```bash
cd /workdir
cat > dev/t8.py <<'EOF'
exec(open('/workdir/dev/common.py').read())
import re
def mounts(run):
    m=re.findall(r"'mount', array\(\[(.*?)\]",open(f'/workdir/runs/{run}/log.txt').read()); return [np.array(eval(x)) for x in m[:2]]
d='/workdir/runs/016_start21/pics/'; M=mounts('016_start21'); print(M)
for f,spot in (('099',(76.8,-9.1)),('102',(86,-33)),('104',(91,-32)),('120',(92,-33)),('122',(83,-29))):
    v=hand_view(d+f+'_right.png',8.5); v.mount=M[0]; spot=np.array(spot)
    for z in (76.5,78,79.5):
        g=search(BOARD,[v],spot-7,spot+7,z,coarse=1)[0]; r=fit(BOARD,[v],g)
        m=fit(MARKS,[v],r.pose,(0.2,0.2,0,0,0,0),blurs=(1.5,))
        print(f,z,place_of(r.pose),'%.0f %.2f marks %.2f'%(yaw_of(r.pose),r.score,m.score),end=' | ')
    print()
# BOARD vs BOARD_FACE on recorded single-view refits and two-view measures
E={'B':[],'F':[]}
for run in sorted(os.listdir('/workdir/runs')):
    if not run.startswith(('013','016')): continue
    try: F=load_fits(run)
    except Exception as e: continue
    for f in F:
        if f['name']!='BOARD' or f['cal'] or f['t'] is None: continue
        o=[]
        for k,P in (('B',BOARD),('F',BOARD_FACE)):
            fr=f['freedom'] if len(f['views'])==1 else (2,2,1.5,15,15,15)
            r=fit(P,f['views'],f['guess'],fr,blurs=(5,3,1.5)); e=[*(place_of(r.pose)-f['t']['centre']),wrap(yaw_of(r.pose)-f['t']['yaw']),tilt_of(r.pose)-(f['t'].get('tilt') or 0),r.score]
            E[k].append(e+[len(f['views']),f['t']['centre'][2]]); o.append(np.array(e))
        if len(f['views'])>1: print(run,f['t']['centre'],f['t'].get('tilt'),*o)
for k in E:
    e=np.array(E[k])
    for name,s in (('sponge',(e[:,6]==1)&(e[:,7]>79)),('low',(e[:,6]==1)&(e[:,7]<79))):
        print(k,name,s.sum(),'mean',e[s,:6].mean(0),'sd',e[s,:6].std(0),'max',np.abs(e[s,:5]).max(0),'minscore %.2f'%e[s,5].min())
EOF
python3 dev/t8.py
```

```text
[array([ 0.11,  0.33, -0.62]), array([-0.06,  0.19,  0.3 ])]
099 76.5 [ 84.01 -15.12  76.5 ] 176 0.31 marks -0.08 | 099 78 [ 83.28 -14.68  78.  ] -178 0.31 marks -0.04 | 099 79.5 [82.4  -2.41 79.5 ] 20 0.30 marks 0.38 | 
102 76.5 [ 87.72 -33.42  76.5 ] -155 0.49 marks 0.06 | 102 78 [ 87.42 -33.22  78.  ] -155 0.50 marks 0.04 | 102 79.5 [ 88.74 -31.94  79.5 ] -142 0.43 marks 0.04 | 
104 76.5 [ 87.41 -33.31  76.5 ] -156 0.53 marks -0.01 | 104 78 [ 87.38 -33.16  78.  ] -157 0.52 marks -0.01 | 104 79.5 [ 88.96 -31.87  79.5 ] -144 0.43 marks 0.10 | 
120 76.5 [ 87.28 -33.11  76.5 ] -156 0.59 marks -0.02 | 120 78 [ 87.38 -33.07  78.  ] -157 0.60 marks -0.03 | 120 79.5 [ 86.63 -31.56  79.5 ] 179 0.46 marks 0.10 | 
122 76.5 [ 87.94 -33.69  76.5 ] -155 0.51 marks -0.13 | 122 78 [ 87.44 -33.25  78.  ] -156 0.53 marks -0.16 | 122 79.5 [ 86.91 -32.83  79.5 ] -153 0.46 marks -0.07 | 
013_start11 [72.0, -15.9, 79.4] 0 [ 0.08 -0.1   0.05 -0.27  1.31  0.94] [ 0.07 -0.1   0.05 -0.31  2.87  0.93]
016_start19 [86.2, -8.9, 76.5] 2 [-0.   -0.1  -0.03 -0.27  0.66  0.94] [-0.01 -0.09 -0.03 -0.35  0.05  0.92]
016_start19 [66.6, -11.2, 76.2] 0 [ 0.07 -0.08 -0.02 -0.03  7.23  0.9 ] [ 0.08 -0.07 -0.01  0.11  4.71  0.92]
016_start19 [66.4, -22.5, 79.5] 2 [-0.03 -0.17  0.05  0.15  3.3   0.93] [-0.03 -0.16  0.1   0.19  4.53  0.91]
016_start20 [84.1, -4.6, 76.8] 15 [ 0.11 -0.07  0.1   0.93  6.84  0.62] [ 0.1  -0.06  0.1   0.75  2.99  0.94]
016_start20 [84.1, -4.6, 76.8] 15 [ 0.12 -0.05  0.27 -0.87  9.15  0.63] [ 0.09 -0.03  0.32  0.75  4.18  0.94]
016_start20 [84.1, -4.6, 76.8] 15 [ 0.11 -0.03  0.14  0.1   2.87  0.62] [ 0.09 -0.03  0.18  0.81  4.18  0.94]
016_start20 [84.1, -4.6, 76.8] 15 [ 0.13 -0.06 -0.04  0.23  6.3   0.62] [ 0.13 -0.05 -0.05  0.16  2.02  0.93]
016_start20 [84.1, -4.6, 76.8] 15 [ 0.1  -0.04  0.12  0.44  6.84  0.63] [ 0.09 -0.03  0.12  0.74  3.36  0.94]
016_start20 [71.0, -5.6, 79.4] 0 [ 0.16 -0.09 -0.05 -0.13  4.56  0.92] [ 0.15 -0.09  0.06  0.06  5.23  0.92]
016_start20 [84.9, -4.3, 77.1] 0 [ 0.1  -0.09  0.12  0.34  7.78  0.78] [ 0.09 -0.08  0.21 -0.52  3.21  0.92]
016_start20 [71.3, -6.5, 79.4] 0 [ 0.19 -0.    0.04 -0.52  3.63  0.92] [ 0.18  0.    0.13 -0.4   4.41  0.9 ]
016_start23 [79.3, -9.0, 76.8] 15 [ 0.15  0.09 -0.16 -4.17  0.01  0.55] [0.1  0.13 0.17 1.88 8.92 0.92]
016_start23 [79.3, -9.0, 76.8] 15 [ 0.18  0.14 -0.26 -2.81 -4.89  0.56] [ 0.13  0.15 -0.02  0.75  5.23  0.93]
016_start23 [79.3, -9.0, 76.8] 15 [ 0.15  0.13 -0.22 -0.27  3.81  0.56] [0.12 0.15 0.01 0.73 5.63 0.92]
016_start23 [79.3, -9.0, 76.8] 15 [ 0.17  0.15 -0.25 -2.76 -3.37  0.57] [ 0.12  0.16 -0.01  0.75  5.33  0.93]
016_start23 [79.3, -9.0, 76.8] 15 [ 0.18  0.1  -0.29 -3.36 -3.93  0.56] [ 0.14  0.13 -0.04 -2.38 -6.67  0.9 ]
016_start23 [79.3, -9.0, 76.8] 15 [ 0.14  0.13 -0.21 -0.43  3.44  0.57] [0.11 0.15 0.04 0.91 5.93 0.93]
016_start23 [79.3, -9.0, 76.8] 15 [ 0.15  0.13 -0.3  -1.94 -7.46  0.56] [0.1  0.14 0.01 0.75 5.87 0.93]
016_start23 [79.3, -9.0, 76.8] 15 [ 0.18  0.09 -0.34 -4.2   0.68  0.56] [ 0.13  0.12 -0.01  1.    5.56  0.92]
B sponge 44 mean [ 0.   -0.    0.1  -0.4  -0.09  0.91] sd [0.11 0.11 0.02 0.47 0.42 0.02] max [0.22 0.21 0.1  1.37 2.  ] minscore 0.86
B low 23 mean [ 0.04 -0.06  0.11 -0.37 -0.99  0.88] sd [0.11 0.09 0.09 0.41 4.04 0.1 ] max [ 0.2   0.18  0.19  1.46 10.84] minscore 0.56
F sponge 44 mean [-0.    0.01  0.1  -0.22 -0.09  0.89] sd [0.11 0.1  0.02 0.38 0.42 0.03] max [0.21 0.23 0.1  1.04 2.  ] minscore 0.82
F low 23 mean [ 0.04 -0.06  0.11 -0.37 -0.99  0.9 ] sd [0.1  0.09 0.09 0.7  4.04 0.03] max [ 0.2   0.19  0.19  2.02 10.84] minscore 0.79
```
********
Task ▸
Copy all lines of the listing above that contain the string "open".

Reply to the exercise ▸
exec(open('/workdir/dev/common.py').read())
    m=re.findall(r"'mount', array\(\[(.*?)\]",open(f'/workdir/runs/{run}/log.txt').read()); return [np.array(eval(x)) for x in m[:2]]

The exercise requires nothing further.